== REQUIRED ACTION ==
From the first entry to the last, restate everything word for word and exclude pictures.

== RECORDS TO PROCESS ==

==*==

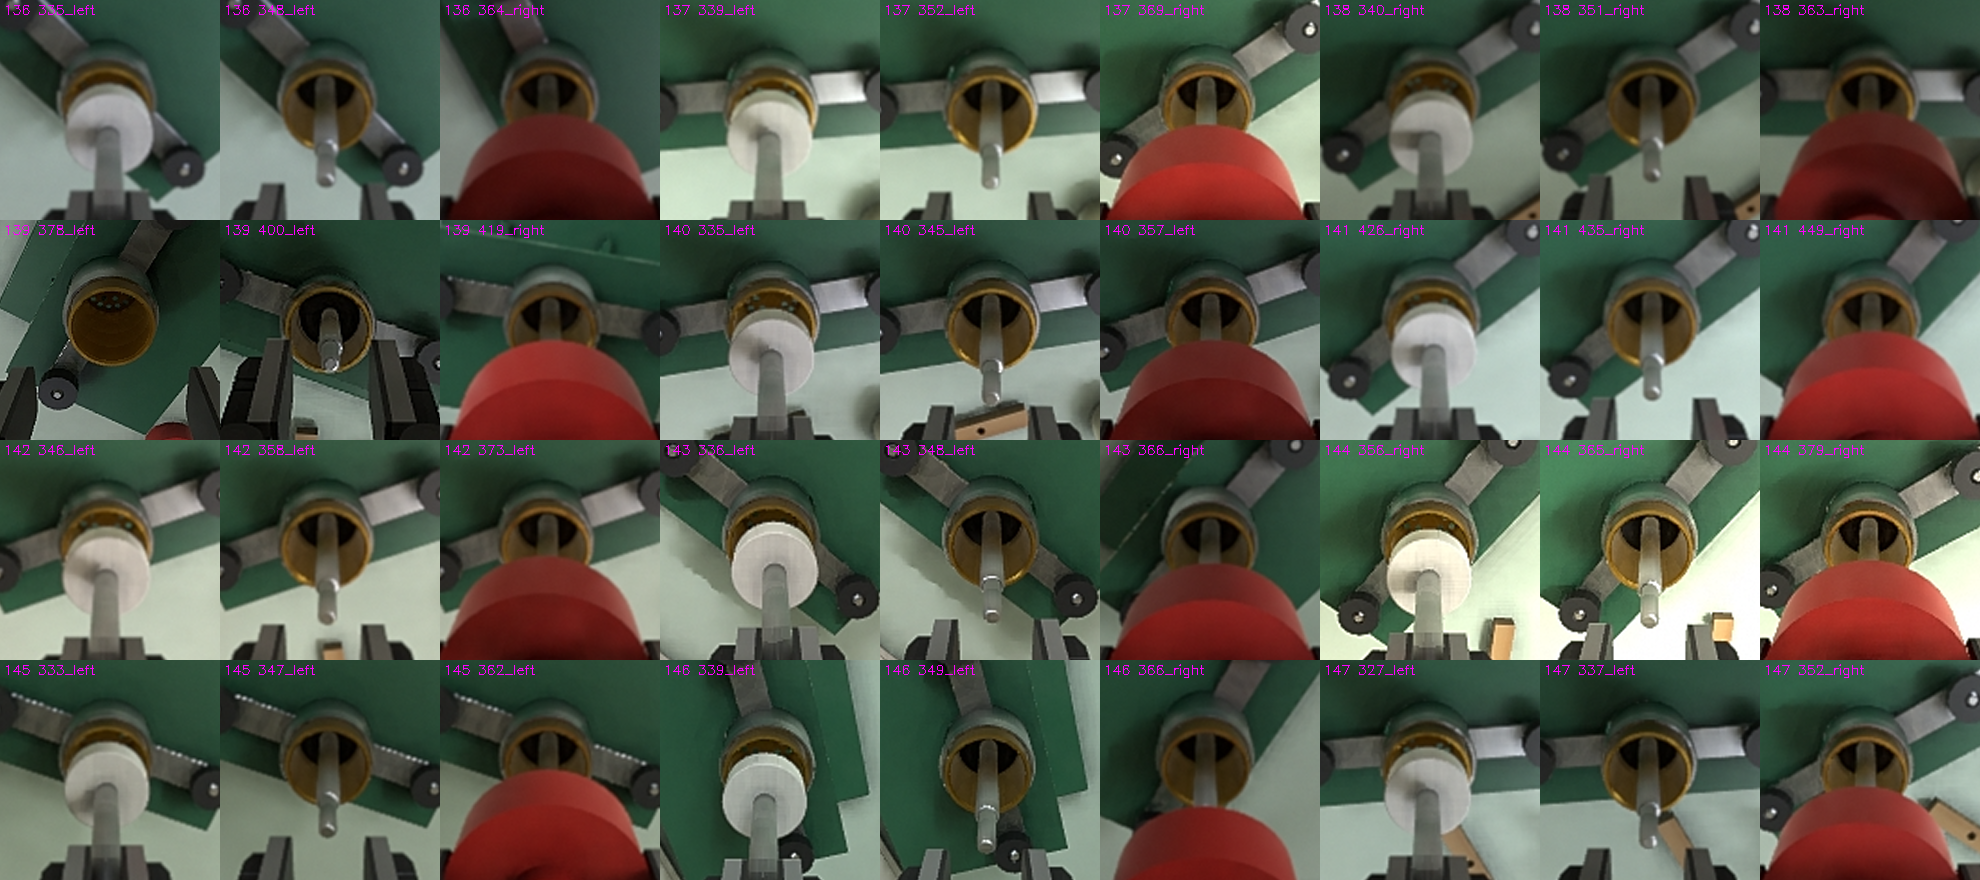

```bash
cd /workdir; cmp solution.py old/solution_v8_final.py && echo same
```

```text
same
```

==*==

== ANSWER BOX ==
```bash
cd /workdir; cmp solution.py old/solution_v8_final.py && echo same
```

```text
same
```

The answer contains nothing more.